Cloris had been wading along for a long time. She
wasn’t sure how long, but her legs were shaking from fatigue. Her calves were
cramping. The extra weight on her head, so light and lovely before, now felt
heavier.
But it still felt beautiful. The man with the tattoos on his face, blue and green images of soft clutching things, had said that the drug would take her into another world, and it had. It had gone down, then up, like a flower blossoming seen in fast action, all sped up, from the seed in her belly, sprouting, coming up in her throat—she had choked at first but the feelings were so beautiful she didn’t care—and then it came up out of her mouth. She felt it sliding from her mouth up her face, toward her eyes, crawling damply, luxuriantly but forcefully up and up, and then the blossom—a thing of flesh as much as plant—poised over her eyes. It had split in two—then its two dart-shaped flowers had driven straight at her eyes. A double piercing pain, as it slithered into her eyes, as it burst them… Destroyed her eyes entirely.
She didn’t mind. The pain was part of the
glorious, ever-changing painting in her mind. The bursting of her eyes was
part of the painting too. It was the most beautiful image she’d ever seen. Pain
and pleasure were all intertwined in it. It pulsed with life and awareness. It
looked at her as she looked at it. The pleasure the slithering plant was giving
her was sexual and far beyond sexual; it was so profound, so all consuming,
that the pain was like a tartness added to a sweet drink, a perfect counterbalancing.
The pain was exquisitely integrated into the pleasure; into the beautiful
living, transforming painting her mind had become…
She was a painter, was Cloris, and now she
thought, Could I ever paint this, in my dank little studio, could I evoke a
tenth of this alien glory?
No. Cloris was the work of art now. She was living it, instead of painting it.
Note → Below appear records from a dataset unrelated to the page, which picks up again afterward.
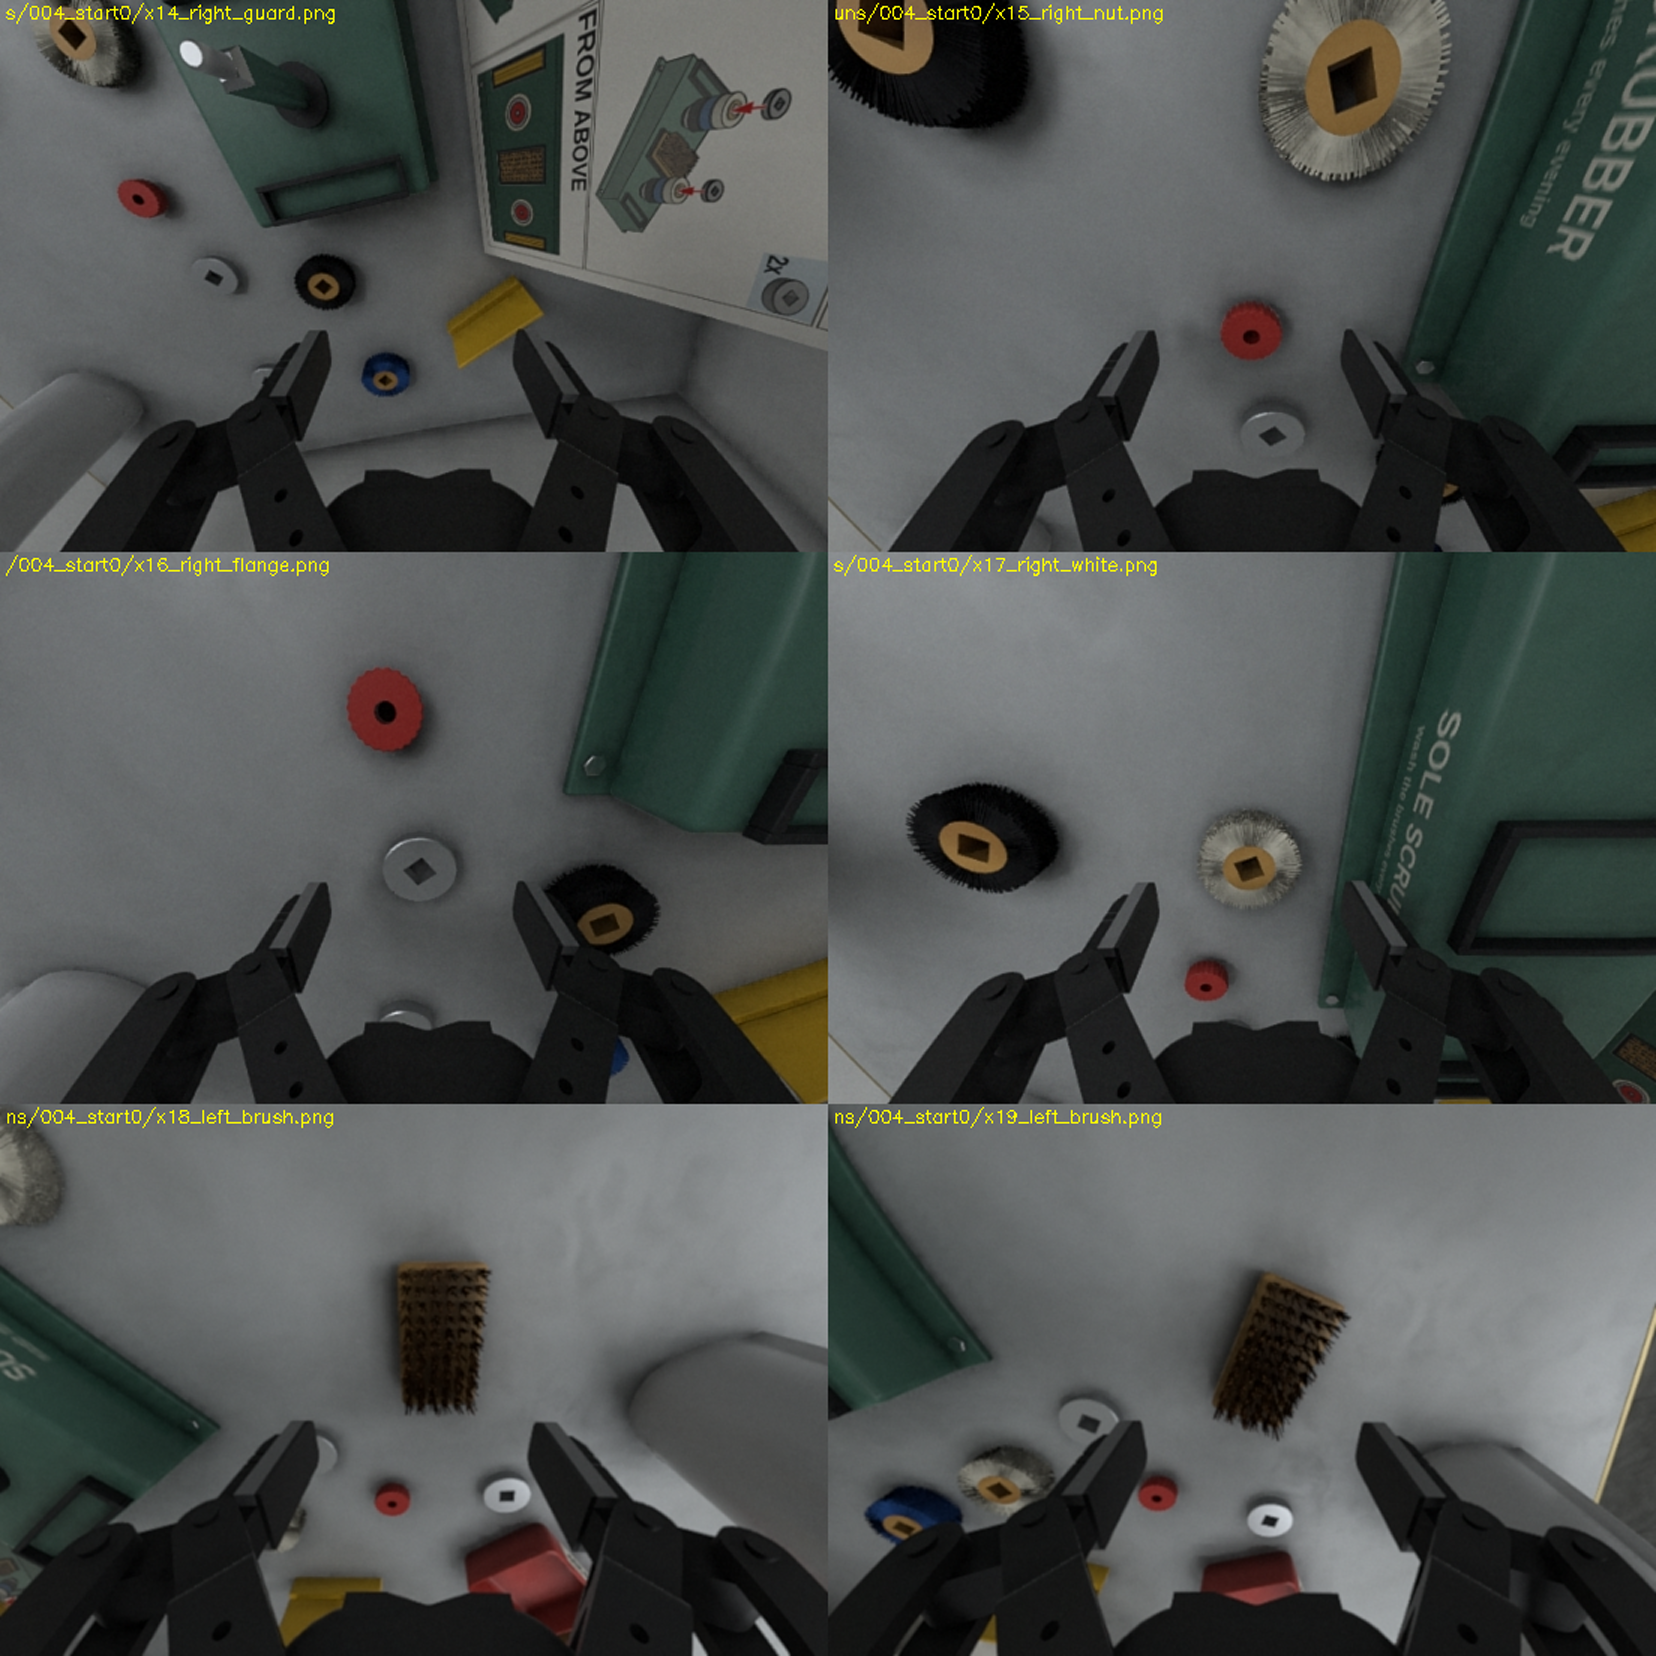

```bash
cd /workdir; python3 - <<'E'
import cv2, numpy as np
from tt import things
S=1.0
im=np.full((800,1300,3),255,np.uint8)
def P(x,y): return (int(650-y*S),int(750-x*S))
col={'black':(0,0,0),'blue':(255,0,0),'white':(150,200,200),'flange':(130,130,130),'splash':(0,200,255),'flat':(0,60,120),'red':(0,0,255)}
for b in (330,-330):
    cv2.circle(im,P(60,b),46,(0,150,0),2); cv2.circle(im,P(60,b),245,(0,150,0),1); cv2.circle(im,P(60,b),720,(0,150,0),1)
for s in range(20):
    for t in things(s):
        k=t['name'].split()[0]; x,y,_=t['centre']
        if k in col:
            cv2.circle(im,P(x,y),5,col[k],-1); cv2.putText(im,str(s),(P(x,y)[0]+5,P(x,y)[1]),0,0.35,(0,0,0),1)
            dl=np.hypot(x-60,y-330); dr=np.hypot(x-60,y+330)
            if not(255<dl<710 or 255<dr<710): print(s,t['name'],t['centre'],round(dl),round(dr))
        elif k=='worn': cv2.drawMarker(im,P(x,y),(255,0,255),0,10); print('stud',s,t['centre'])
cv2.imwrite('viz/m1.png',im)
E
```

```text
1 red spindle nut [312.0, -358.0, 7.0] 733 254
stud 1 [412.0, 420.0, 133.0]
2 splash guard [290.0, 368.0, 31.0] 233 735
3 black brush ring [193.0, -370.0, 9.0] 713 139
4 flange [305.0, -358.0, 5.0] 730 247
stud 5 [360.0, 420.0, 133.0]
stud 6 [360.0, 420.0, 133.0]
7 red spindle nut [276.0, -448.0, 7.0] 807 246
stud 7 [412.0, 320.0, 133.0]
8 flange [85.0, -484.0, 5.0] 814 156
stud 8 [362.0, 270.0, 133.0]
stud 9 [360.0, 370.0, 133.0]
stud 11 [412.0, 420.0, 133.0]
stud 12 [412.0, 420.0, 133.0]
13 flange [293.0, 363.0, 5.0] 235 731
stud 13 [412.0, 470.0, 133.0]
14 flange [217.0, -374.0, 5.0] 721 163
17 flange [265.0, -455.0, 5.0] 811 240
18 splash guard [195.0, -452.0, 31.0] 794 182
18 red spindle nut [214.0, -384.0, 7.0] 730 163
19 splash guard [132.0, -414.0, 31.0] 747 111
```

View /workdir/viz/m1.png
She was sightless, in some ways—her eyes were gone; her eye sockets full of something else; her heart thudding in tandem with another heart, with the thing that had enveloped her entire head. Sightless she saw all, an infinity of gold and scarlet, liquid emerald and melting diamond, constantly shifting, yet always asserting patterns, slithering away from the center and returning…
Blind but all-seeing! Her nervous system charged
with pleasure but crackling with agony. That’s how she’d felt for hours, and
even after she felt herself stripping off her clothes, walking blindly but with
surety out the door into the swamp behind the house where the tattoo man had
his special sessions. She had felt the warm, close air sliding over her skin;
she felt the mud enveloping her feet, the water about her ankles, as she walked
in the shallow water, slipping a little but somehow always recovering. Her body
knew just where to go. She wasn’t afraid of the gators. She sensed them gliding
along the surface of the swamp water nearby. But she knew they wouldn’t come
close to her. She could even get glimpses of their small, reptilian thoughts.
They saw the glorious Other wrapped around her head and they were afraid of it.
The Other spoke to something else, something
bigger, something waiting up ahead.
The mud got deeper, creeping up to her calves; the
water deeper now, up around her thighs, lapping at her hips. It was amazing she
could walk along blindly and not fall, though her vision was transfixed by the
glorious vision, the slithering mass of beauty, like thousands of baby snakes
intertwining with infinity…
The Other was guiding her. She heard its heart,
and began to hear some of its thoughts.
“This one is
almost exhausted. It was the only rapid way to reach you…. He planted me deep
within her…he serves us well…”
Now the colors swarming Cloris’s vision were
dimming, going dark; the sinuous shapes taking on browns and grays, becoming
sluggish in their movements. Pain began to overbalance pleasure. It spread out
like cracks in an old, dried up painting. A painting of her, Cloris, in some
forgotten basement, covered in mildew, flaking away…
She felt a plunge in her heart, an engulfing
darkness. She wanted to cry out, to beg for a return to the boiling infinite beauty,
the painting engorging her mind, but she could make no sound. The Other had enwrapped
her head; filled her mouth as well as her eyes.
Cloris staggered…and exhaustion took her, like a
giant cold hand, and pressed her down to her knees. She was up to her breasts
in water now, shaking…
“I see you.
Come, and take me back to the Always Womb of our underland, and take what
remains of her as my gift to you…”
Cloris was gagging, trying to vomit, as the thing withdrew from her—the thing that had given her oxygen and waves of pleasure and a beautiful image drawn from the deeps of her own mind. The thing that had guided her body and brought her here, someplace in the swamp…
Now it slithered from her mouth and eye sockets and away from her—leaving her in utter darkness. She could smell the swamp; could feel the warm muck, the glutinous water. She could hear the gators coughing. And she could scream now.
She let out a single long, long shriek that echoed
between the cypresses that she could not see…
Perhaps, she thought, the gators will get me now.
But they were still afraid. They swam hastily away
as another, the parent of the Other, arose and arched over her. Cloris could
smell it, an alien smell; she felt its otherworldly thoughts raining upon her…
...Little
remains of her. But. I. Shall. Feed.